In cases like this, wise leadership should have anticipated the psychic wound their action would create. Their failure to do so led them to lose millions of dollars in profit that their new acquisition should have bought them.

In other cases leadership cannot anticipate the looming tragedy that will inflict a psychic wound on their culture. The leaders are as blind-sided by the tragedy as the people around them.

In either case, leadership must truly provide a caring opportunity for the wound to be acknowledged and for healing to occur. Ignoring or minimizing the significance of the wound only adds to the catastrophe. On the other hand, the organization can ill afford to wallow in the misery of the loss. Leaders do need to press ahead. The challenge, therefore, is to allow the loss to be grieved while still moving forward.

A fitting metaphor might be what happened with families migrating westward in the settling of the American frontier. As wagon trains made the long trek toward the Pacific, loved ones died along the way. There was an appropriate pause to bury the dead, but only a brief pause. The caravan had to continue on its journey if it was to reach its destination before winter.
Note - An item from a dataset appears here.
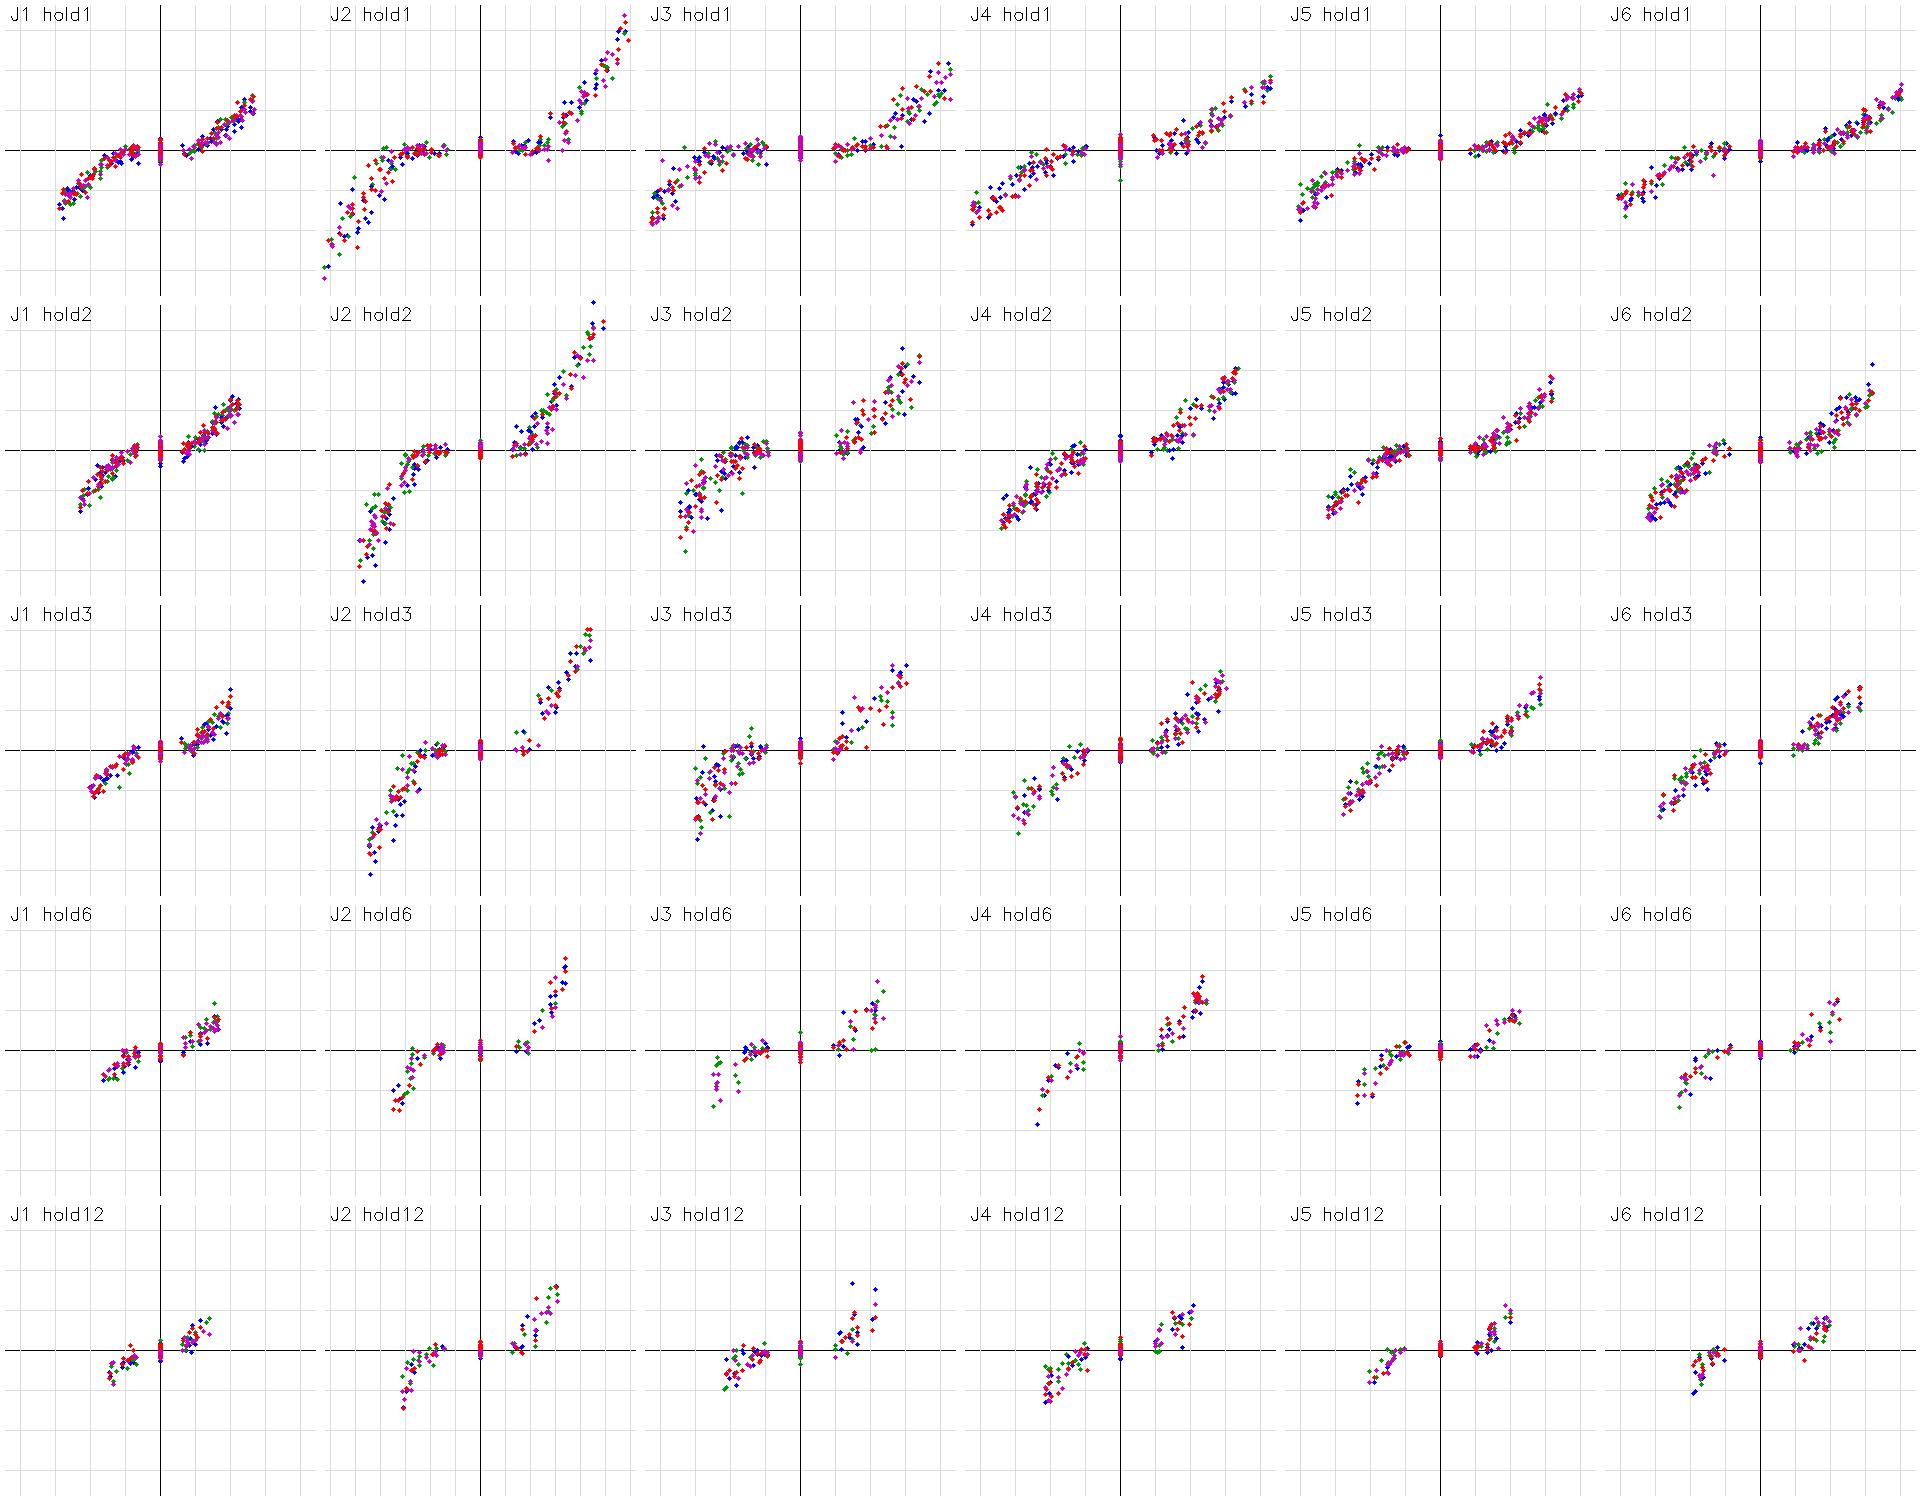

Those loved ones, buried in often unmarked graves, were hardly forgotten simply because the wagon train moved on. They were remembered nightly in conversations around camp fires. Their lives were recalled in frequent conversations and prayers.

But still the wagon train moved west. People grieved as they moved out. And the very movement itself proved therapeutic. The challenges of the trail demanded enough of their energy that grief had no opportunity to overwhelm them. And attending to their daily duties helped people process their grief.

From a business perspective, one of the best books I've found on this topic is David Noer's Healing the Wounds: Overcoming the Trauma of Layoffs and Revitalizing Down-sized Organizations, which has recently been revised and updated. This topic is rarely addressed in management or leadership texts. Yet it's a subject that should never be taken lightly.